Now, the City Council is considering a bill that would reel-in the number of commercial tours allowed at Waimanalo beaches, after locals complained of the crowds.
According to Hawaii News Now, an earlier version of the measure would have prohibited everything from filming to hosting wedding ceremonies, but those proposed restrictions were dropped.
Instead, Council members are seeking to limit the number of guided tours allowed in the area to five companies, which would each be permitted to take one, 15-passenger van at a time to Waimanalo Beach Park on weekdays.
All other beaches in the area would be off limits to commercial tours.
Councilman Ikaika Anderson, who represents the area, told the news station that community members are frustrated by a lack of parking, resources and access as a result of the increased commercial activity.
“Our residents are not able to enjoy the beach parks to the extent they feel they should be able to because they feel that they are being pushed out by some of these commercial activities,” he told HNN.
Last Thursday, supporters and opponents of the measure testified before the City Council, which deferred a vote on the bill so council members could review it further and meet with potentially affected parties, the news station reports.
Makani Christensen, who owns Keawe Adventures, told Hawaii News Now that Bill 8 is penalizing legitimate businesses.
“Running a small business in Hawaii isn’t easy already,” she told reporters. “It’s one of the toughest things to do because of all the permits and the system that we currently have.
But resident Ciera Obando, who supports Bill 8, said the restrictions aren’t aimed at closing businesses.
“It’s not that we don’t want to share, but just don’t be profiting and taking advantage of something that’s not really yours in the first place,” Obando told HNN.
Some believe the increase in visitor traffic became an issue when a similar commercial activity ban went into effect in Kailua and Lanikai, essentially, displacing tour groups into neighboring communities. Now, there’s concern that this bill would force an influx of visitors into areas like Kahala and Hawaii Kai.

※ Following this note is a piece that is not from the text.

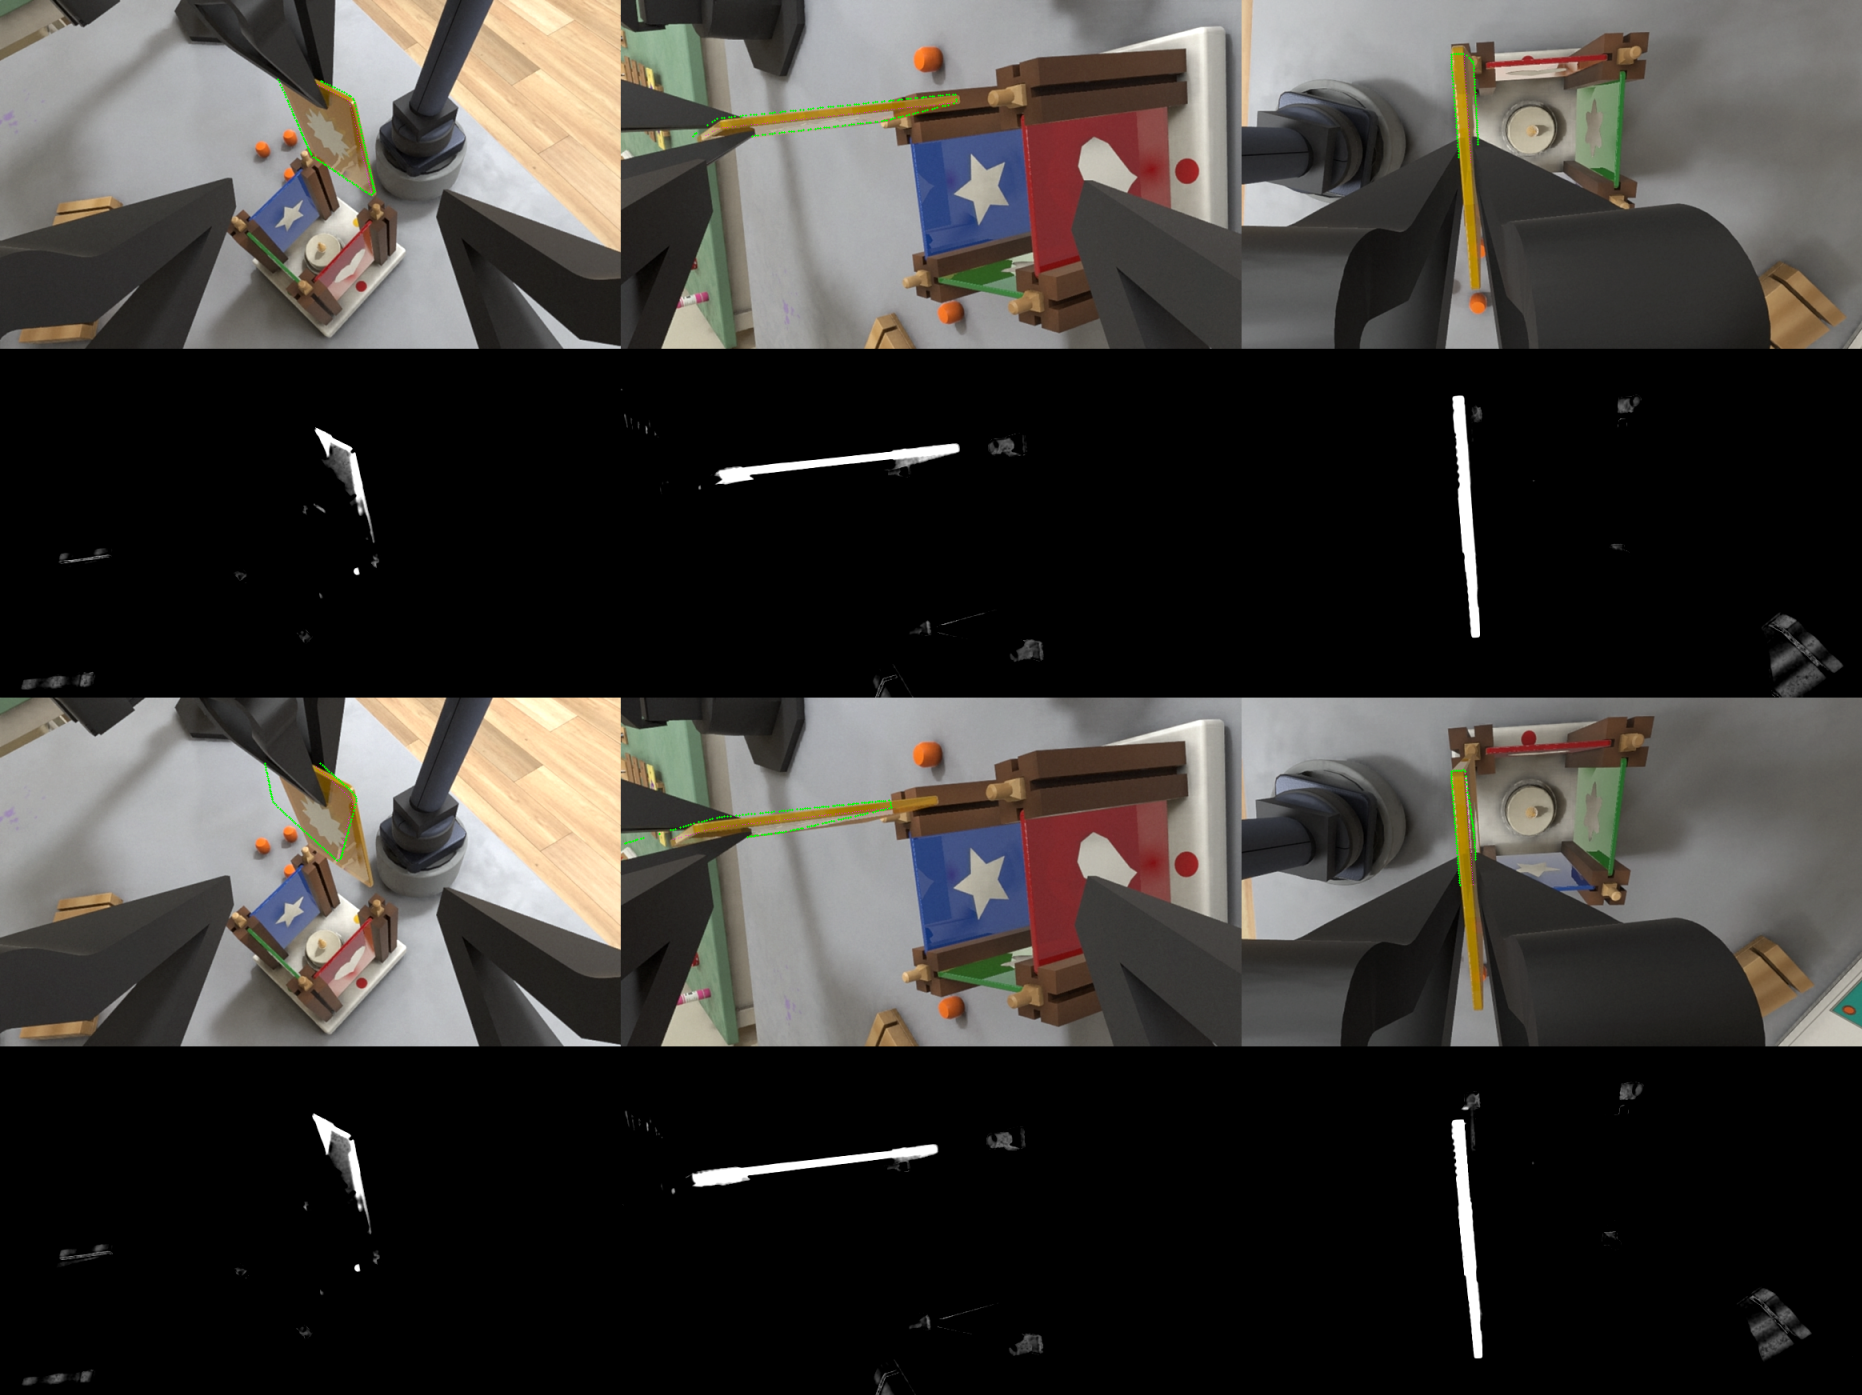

Unlike other beach parks, Makapuu, Kaupo, Kaiona and Waimanalo are owned by the Department of Hawaiian Homelands (DHHL), and DHHL only allows the city to issue commercial permits for non-profit community events. All “for profit” activities are already prohibited under DHHL guidelines.
“These are things that have been overlooked for way too long and it’s time to kokua the community,” Kukana Kama-Toth, a Waimanalo resident who supports Bill 8, told HNN. “I understand that we need to create revenues. We have to create jobs and those kinds of things, but what about the lifestyles and livelihoods of these communities that these companies come into to gain profit off of?”
Can the City Council reach a healthy balance? What’s the future for visitors who want tours to Waimanalo? What about legitimate tour companies that keep guests to a minimum?
No one knows the answers to these questions yet, but, if you’re a visitor hoping to see Waimanalo Beach Park as part of a tour, you may want to learn the answers before you head-out on your tour.